The Federal Government supported the construction sector immensely in 2020 through initiatives such as HomeBuilder and small business stimulus, while various state governments also supported the industry.
The First Home Loan Deposit Scheme (FHLDS) for a time also only supported first home buyers buying or building new homes, which some pundits criticised as being too narrow in scope.
7. A more 'unhealthy reliance' on China
"Jobs, economic growth, the ability to fund infrastructure, internal migration, vacancy rates and property prices in Perth are directly linked to China's export volumes. It is a highly unhealthy reliance," Mr Pressley said.
Approximately 42% of Australia's export revenue in 2020-21 was from China - 81% of that 42% figure was from Western Australia alone.
That said, for property itself, foreign investment appears to be an overblown phenomenon - the latest ABS lending data shows there was just $245 million in loans written to 'non residents', for an average value of $704,310 (chart below).
This pales in comparison to the wider value of loans written in July, amounting to more than $32 billion.
8. International borders reopening
"The economic pendulum has well and truly swung away from Sydney and Melbourne and more towards the smaller capital cities and especially regional Australia," Mr Pressley said.
"Accordingly, it is highly probable that a significantly smaller ratio of Australia's future overseas migration intake will be placed in our two biggest cities."
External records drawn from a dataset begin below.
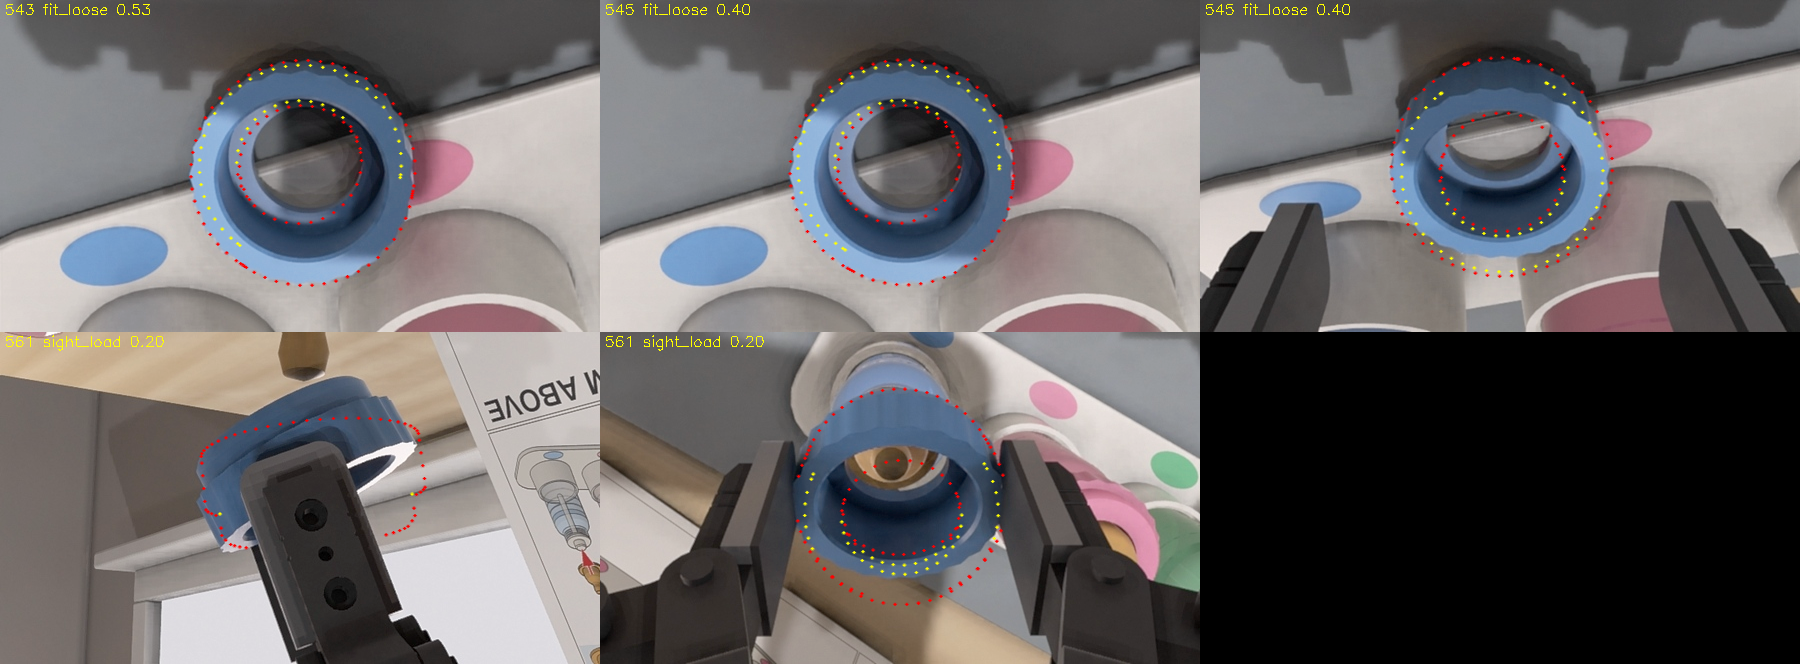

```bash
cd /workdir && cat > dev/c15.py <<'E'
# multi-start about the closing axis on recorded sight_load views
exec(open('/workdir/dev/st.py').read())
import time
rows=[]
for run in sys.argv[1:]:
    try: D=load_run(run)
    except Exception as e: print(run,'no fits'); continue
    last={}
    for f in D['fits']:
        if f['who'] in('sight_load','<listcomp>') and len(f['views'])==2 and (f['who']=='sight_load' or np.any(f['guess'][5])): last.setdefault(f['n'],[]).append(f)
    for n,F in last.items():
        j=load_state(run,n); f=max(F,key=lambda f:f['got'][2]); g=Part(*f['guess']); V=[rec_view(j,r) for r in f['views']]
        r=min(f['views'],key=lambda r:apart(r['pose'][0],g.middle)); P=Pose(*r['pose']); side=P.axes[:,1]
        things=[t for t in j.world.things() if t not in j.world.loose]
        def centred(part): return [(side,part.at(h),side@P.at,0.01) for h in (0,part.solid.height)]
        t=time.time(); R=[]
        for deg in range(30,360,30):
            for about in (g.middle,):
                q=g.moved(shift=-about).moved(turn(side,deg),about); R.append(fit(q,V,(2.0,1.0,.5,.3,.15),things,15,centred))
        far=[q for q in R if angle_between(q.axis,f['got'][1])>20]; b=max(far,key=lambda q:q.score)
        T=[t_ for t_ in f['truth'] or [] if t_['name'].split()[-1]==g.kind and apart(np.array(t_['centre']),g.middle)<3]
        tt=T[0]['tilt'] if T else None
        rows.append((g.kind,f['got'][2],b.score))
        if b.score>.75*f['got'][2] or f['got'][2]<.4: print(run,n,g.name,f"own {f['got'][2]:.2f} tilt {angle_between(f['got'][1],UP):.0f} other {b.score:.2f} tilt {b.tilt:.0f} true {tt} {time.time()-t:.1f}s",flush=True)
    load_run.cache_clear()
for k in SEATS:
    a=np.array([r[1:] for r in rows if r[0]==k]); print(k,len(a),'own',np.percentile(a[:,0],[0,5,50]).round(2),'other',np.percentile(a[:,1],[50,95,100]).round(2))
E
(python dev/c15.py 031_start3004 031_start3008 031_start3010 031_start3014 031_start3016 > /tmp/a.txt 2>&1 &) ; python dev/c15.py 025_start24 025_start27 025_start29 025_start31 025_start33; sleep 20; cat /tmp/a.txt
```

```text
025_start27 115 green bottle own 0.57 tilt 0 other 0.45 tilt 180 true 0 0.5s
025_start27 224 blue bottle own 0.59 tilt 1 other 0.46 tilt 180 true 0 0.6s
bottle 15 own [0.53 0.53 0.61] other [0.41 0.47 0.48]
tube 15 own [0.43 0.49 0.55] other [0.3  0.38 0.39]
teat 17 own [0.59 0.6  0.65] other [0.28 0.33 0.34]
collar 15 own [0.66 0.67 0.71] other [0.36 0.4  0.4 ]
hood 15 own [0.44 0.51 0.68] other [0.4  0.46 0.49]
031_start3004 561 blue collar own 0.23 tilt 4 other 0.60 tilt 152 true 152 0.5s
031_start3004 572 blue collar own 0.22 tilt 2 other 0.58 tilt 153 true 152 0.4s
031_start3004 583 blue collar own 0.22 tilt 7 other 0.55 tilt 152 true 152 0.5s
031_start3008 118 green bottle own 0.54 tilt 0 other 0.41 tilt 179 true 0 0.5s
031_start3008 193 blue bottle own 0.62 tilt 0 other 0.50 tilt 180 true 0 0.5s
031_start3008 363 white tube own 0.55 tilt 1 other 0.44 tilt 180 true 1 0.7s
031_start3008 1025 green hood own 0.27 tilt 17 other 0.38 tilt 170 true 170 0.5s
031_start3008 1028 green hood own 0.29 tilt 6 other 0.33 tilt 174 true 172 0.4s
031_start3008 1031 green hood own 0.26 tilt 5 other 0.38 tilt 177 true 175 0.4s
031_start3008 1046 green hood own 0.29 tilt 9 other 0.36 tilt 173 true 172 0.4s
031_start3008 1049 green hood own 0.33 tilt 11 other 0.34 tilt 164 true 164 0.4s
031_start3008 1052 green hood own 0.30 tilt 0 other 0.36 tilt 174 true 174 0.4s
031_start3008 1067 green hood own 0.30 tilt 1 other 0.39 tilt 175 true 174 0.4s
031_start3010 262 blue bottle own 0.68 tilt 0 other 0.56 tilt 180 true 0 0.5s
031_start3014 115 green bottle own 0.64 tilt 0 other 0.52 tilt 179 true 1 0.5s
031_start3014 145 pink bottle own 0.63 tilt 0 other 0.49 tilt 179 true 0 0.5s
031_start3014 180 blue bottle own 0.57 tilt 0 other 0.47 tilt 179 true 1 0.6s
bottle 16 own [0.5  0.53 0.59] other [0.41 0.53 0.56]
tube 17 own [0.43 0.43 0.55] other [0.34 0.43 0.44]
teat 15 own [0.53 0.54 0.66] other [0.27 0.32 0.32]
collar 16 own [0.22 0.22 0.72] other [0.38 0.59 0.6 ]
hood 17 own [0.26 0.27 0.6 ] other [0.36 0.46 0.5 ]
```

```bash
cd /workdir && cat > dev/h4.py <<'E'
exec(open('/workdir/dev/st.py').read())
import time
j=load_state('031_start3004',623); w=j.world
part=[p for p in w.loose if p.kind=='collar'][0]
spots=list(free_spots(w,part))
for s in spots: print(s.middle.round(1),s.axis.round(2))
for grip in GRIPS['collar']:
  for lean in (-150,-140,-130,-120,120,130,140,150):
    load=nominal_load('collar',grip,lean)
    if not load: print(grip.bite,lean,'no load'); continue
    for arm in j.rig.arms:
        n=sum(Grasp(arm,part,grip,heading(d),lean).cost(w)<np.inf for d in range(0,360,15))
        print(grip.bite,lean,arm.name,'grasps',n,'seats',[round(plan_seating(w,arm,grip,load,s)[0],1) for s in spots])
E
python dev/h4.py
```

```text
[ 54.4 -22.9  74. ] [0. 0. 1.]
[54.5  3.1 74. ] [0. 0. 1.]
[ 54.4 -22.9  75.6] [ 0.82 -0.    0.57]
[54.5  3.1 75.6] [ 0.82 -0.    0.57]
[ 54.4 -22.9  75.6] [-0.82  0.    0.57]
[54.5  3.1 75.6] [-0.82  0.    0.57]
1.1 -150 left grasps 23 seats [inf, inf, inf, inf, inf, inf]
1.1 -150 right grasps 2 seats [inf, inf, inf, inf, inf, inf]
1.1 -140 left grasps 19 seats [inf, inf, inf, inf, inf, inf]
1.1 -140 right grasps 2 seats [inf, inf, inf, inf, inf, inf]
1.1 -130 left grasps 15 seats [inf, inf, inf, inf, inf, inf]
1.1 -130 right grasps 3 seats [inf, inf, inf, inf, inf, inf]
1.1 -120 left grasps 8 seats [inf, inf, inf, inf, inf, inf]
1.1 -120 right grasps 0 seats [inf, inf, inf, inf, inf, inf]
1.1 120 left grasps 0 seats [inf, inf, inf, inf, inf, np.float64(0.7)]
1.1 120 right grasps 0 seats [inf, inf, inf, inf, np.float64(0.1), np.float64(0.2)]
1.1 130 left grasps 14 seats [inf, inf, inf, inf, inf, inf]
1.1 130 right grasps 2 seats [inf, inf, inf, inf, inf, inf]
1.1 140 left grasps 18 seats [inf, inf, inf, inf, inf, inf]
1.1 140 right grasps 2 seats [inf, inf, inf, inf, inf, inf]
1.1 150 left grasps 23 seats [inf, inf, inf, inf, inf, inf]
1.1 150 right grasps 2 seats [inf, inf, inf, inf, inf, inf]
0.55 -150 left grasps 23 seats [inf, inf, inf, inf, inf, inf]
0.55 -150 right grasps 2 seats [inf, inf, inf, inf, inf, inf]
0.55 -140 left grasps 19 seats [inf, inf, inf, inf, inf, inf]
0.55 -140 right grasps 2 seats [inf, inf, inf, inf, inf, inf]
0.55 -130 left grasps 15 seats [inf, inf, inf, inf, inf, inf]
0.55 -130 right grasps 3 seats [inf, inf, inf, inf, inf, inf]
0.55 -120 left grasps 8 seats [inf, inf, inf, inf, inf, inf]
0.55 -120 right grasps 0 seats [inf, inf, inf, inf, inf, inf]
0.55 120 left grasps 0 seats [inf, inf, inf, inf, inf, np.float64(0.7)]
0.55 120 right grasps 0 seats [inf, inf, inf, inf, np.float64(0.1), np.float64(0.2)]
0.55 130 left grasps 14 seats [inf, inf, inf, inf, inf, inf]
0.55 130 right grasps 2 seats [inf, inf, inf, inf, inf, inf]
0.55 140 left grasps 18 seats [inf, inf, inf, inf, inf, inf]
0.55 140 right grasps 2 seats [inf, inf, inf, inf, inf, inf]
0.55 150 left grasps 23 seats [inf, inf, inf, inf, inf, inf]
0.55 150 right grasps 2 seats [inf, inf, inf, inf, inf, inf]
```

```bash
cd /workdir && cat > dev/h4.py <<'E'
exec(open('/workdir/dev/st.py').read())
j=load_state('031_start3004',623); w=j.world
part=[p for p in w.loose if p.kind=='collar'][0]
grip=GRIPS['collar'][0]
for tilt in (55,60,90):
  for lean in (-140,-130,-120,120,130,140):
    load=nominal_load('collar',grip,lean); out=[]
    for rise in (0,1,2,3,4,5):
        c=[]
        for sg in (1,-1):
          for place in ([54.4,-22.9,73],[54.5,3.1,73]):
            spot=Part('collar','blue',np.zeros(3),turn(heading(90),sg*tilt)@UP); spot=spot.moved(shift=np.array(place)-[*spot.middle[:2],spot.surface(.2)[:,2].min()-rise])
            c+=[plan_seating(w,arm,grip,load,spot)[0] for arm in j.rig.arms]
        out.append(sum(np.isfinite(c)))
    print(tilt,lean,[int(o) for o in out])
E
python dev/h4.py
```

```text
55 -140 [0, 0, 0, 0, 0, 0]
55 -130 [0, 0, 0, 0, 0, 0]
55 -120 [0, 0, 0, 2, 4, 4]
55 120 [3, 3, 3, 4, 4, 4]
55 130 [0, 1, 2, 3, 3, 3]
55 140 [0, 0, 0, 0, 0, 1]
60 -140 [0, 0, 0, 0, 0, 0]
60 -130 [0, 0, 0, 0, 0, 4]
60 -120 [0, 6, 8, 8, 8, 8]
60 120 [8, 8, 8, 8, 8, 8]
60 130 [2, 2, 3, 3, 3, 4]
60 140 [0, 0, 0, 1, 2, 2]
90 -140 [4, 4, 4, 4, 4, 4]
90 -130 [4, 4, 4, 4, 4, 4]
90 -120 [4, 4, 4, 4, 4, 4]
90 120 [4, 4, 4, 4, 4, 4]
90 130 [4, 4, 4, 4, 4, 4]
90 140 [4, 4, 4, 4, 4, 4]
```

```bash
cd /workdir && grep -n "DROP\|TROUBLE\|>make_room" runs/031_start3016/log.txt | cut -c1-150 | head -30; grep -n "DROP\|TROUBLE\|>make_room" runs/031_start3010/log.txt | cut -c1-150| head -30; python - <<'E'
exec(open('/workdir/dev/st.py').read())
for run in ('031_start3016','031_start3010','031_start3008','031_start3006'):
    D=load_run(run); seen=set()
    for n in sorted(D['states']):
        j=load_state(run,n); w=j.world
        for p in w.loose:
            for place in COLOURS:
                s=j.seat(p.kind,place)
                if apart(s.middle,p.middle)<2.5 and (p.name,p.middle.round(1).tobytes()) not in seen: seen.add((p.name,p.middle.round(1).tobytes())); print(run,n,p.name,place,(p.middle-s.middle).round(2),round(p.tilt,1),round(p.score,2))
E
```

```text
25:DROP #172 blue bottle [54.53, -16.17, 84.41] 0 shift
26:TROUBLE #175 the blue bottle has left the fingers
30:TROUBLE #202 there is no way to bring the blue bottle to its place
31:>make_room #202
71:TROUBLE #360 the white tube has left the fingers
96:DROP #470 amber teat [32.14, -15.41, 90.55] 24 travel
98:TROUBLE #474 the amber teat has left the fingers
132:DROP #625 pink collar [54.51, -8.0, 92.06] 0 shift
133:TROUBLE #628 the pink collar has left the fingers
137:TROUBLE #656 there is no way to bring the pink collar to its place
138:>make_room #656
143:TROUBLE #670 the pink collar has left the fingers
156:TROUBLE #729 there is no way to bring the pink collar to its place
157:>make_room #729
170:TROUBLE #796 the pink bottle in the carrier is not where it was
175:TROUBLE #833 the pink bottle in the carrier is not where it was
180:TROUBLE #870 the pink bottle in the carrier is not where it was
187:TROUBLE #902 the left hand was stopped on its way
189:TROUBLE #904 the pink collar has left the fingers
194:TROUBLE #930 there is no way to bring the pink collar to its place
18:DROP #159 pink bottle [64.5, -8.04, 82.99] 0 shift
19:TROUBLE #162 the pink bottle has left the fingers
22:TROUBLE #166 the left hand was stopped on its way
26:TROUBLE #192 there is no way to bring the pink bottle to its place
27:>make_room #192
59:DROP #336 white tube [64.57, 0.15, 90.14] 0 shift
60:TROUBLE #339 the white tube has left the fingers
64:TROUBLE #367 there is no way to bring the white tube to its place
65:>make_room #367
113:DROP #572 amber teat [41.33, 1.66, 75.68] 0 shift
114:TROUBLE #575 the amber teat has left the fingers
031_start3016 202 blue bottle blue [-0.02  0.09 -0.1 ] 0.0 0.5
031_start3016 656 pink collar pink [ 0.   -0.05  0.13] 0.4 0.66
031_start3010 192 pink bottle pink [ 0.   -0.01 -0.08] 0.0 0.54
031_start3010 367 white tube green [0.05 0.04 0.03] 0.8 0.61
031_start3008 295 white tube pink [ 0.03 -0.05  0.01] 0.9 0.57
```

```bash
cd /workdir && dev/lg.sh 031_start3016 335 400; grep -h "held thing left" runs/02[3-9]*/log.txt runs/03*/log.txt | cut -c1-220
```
9. Moving from stamp duty to land tax
Mr Pressley said a growing trend among state governments will be moving from a stamp duty model to a land tax model.
The ACT has already introduced a version of the idea, while NSW has flirted with it too.
Opinion: Why Stamp Duty is the Lesser of Two Evils
10. Tightening lending standards
"While I think it is less likely than likely that APRA [the prudential regulator] will bow to growing calls to again squeeze credit, their track record for considering big-picture consequences is not good," Mr Pressley said.
"One can only hope that the APRA Board does not wish to leave a legacy as economic destroyers and dream-breakers."
However, recent APRA data shows home buyers are increasingly borrowing at larger ratios relative to their income, and New Zealand has already clamped down on lending standards.